The trip included a substantive series of discussions at the Federal Maritime Commission, where the delegation met with newly confirmed Chairperson Laura Dibella, along with Commissioners Max Vekich, Dan Maffei and Rebecca Dye. The team outlined the ongoing concerns about unreasonable practices tied to booking procedures and shifting ERD dates. 

Visits with the American Soybean Association, National Grain and Feed Association, and North American Export Grain Association underscored organizations’ mutual interests and continuing to foster an open collaborative effort and open dialogue between these organizations and rounded out the itinerary. 

Across meetings with Congress, USDA and industry groups, the team underscored the organization’s rebranding from Specialty Soya and Grains Alliance to the U.S. Identity Preserved Alliance and its broader mission. 

U.S. Identity Preserved Alliance finds Surface Transportation Board decision ‘reassuring’

The Surface Transportation Board (STB or Board) announced Jan. 7 a unanimous decision proposing a significant pro-competitive action: repeal of 49 C.F.R. part 1144, which governs the prescription of reciprocal switching, through routes and through rates. Today’s Notice of Proposed Rulemaking (NPRM) would promote market forces in the freight rail industry. The NPRM would remove regulatory barriers that limit options for American businesses critical to our economy, including both shippers, such as manufacturers, utilities, and agricultural companies and railroads seeking to innovate and compete. In removing these regulations, the Board would employ reasoned case-by-case approaches. 

The deregulatory Staggers Rail Act provided the Board authority to require reciprocal switching under 49 U.S.C. § 11102 — transfers between rail carriers that take place within the shipment’s originating or terminating terminal area that are incidental to a line haul —when “practicable and in the public interest” or when “necessary to provide competitive rail service.” In addition, under 49 U.S.C. § 10705, the Board has statutory authority to prescribe through routes and rates — long distance movements performed by two or more carriers and the rates for those movements — when “desirable in the public interest.” 

The current regulations, adopted in 1985, have been interpreted to require shippers to demonstrate “anticompetitive conduct” and meet other requirements to obtain relief. The regulations narrowed the agency’s statutory discretion to issue competitive access prescriptions. Since the adoption of these regulations, the statutory framework has changed, the rail industry and its traffic portfolio have evolved significantly and the regulations no longer have broad support across rail transportation stakeholders. Despite the authority granted in the Staggers Rail Act over 40 years ago, the agency has never issued a prescription under part 1144. 

Today’s proposal would streamline the path for shippers to obtain competitive access before the Board, bringing the agency’s approach more closely in line with statutory intent. The NPRM would restore the Board’s discretion to consider—on a case-by-case basis—the merits of each case brought before the agency under the statutory standards set by Congress.

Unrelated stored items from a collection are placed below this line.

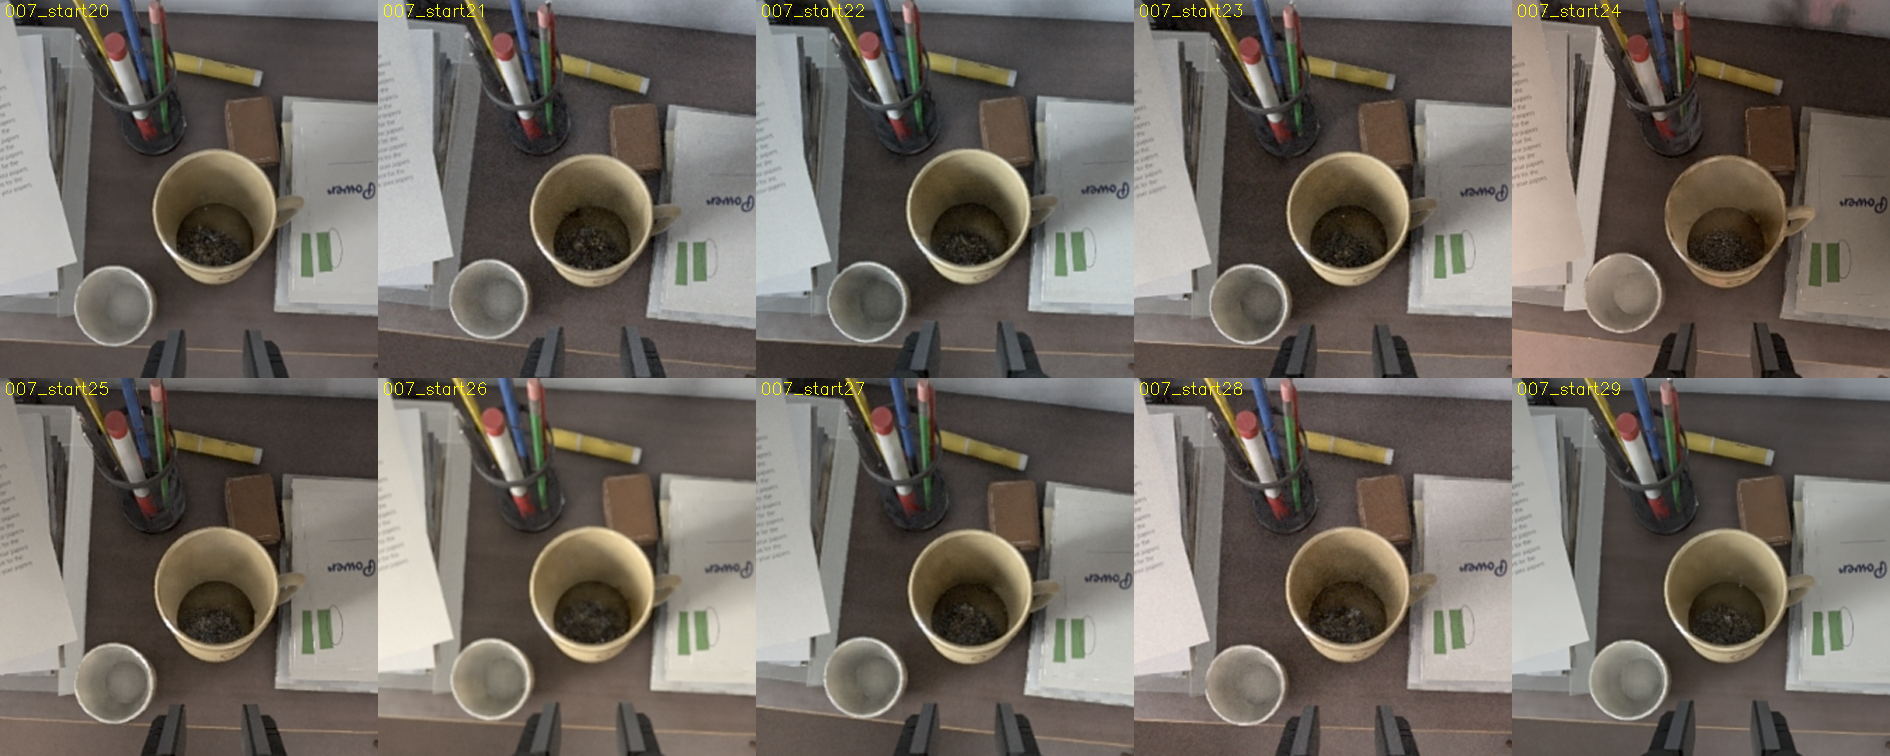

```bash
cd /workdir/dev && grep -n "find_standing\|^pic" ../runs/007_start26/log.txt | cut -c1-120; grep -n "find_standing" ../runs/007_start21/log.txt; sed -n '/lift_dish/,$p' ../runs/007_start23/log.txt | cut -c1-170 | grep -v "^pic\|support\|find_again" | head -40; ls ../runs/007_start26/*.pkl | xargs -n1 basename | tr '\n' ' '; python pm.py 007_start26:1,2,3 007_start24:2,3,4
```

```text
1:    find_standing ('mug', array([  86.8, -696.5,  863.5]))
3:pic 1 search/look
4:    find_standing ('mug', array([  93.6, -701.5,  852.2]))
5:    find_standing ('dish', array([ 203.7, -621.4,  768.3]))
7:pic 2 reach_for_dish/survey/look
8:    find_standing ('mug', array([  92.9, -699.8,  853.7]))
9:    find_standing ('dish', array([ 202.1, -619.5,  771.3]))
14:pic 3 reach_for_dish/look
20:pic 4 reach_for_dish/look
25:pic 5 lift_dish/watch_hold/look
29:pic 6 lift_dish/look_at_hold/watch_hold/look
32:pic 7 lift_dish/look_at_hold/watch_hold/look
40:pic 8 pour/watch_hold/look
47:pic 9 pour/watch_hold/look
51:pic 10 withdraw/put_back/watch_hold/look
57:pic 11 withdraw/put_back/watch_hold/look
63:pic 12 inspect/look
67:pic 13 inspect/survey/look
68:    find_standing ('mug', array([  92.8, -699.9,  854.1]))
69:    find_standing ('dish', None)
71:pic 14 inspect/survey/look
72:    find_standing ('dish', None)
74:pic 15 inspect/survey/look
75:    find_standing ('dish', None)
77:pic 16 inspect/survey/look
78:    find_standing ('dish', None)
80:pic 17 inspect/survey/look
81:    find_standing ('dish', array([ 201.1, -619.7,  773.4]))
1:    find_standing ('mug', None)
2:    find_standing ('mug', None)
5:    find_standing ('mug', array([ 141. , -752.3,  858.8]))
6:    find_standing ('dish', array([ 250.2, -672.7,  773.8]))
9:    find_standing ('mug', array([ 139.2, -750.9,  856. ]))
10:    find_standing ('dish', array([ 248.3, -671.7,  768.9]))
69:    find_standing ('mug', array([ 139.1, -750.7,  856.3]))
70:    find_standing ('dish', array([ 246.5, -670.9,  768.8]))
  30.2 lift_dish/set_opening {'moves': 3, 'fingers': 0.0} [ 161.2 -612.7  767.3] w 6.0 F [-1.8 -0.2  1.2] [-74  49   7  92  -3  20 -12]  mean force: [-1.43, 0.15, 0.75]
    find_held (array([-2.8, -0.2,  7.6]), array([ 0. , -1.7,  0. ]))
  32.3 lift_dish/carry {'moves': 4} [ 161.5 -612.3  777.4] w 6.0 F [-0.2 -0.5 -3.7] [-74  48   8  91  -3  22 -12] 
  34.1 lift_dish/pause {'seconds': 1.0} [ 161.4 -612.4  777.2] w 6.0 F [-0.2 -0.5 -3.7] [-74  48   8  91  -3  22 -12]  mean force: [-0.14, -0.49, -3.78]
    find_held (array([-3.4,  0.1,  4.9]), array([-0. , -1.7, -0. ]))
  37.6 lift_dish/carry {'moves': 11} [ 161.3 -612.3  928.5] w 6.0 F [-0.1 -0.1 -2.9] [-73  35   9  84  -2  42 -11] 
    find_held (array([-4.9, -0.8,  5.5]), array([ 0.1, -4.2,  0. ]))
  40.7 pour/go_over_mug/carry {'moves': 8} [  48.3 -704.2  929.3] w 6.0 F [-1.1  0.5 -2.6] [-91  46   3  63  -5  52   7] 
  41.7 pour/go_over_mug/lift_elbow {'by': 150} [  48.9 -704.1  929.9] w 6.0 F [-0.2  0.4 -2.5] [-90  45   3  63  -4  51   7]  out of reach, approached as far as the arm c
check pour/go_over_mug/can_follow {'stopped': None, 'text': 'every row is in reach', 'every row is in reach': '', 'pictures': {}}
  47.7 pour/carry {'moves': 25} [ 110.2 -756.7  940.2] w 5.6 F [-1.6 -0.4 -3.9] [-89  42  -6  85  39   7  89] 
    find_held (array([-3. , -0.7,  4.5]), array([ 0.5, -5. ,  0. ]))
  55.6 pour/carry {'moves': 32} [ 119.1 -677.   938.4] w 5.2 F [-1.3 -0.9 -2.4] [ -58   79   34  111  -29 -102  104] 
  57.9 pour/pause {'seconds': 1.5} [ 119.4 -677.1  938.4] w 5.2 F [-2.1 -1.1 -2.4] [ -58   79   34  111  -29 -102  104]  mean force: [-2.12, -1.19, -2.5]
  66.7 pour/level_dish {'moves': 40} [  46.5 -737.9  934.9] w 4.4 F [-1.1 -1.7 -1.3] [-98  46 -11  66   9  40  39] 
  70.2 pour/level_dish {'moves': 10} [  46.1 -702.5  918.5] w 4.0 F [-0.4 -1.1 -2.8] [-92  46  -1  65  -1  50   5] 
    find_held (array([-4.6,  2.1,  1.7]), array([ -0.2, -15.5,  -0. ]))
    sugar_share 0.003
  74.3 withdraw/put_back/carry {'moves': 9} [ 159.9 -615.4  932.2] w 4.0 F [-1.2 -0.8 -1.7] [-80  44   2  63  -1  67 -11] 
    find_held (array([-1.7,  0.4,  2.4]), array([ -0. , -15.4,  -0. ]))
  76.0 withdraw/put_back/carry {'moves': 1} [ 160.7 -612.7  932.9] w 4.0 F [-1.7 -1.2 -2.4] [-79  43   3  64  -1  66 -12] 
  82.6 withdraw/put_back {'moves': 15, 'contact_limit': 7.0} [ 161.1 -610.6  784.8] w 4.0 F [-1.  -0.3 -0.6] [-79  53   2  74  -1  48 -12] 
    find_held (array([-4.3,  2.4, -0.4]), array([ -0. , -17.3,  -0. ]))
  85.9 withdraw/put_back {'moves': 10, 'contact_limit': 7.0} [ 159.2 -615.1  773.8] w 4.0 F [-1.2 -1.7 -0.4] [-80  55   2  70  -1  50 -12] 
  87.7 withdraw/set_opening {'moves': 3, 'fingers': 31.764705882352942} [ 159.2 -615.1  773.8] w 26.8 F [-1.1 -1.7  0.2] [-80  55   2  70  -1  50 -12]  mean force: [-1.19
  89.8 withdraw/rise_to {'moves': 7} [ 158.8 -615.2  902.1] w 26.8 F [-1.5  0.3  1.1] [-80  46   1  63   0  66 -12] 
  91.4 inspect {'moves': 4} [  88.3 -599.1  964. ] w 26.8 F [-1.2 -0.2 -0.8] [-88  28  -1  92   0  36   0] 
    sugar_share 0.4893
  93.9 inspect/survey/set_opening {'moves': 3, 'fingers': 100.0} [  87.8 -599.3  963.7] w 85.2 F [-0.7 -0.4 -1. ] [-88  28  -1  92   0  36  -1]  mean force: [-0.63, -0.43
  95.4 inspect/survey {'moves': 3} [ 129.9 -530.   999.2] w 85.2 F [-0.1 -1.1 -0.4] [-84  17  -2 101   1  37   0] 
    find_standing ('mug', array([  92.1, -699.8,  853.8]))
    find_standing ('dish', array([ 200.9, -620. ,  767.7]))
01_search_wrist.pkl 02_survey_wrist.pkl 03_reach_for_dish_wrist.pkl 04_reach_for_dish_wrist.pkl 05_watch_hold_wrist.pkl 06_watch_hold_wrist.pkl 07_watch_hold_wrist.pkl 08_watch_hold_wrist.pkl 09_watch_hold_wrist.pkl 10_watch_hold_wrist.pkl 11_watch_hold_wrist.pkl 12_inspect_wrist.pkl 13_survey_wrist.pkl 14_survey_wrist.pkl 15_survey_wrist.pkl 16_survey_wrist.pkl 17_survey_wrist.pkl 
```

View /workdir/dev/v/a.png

The statutes recognize that competitive access issues do not have a one-size-fits-all solution and allow the Board to consider these cases in the full context of a carrier’s operations, competitive situation and other considerations. 

“Ahead of a potential merger that would reduce the number of class i’s and potentially limit arbitrage and access options, this is a reassuring step the STB is taking,” said Gary Williams, Director of Transportation and Regulatory Affairs for the US Identity Preserved Alliance. “We applaud this proposal and look forward to having Patrick Fuchs appearing for attendees at the upcoming Transportation Go! conference, where the subject of the merger and reasonable rail service assurance will for certain be one of the topics that will get a good amount of discussion.”   

This action follows the March 2025 launch of the U.S. Department of Justice’s Anticompetitive Regulations Task Force in response to Executive Order 14192, which declares a policy that federal agencies “alleviate unnecessary regulatory burdens placed on the American people.” Responding to the Task Force’s request for comments, many rail shipper groups — collectively representing chemical, agricultural, energy and other businesses that use rail, many of which are small and medium-sized with limited to no transportation choice — submitted comments seeking action on part 1144. 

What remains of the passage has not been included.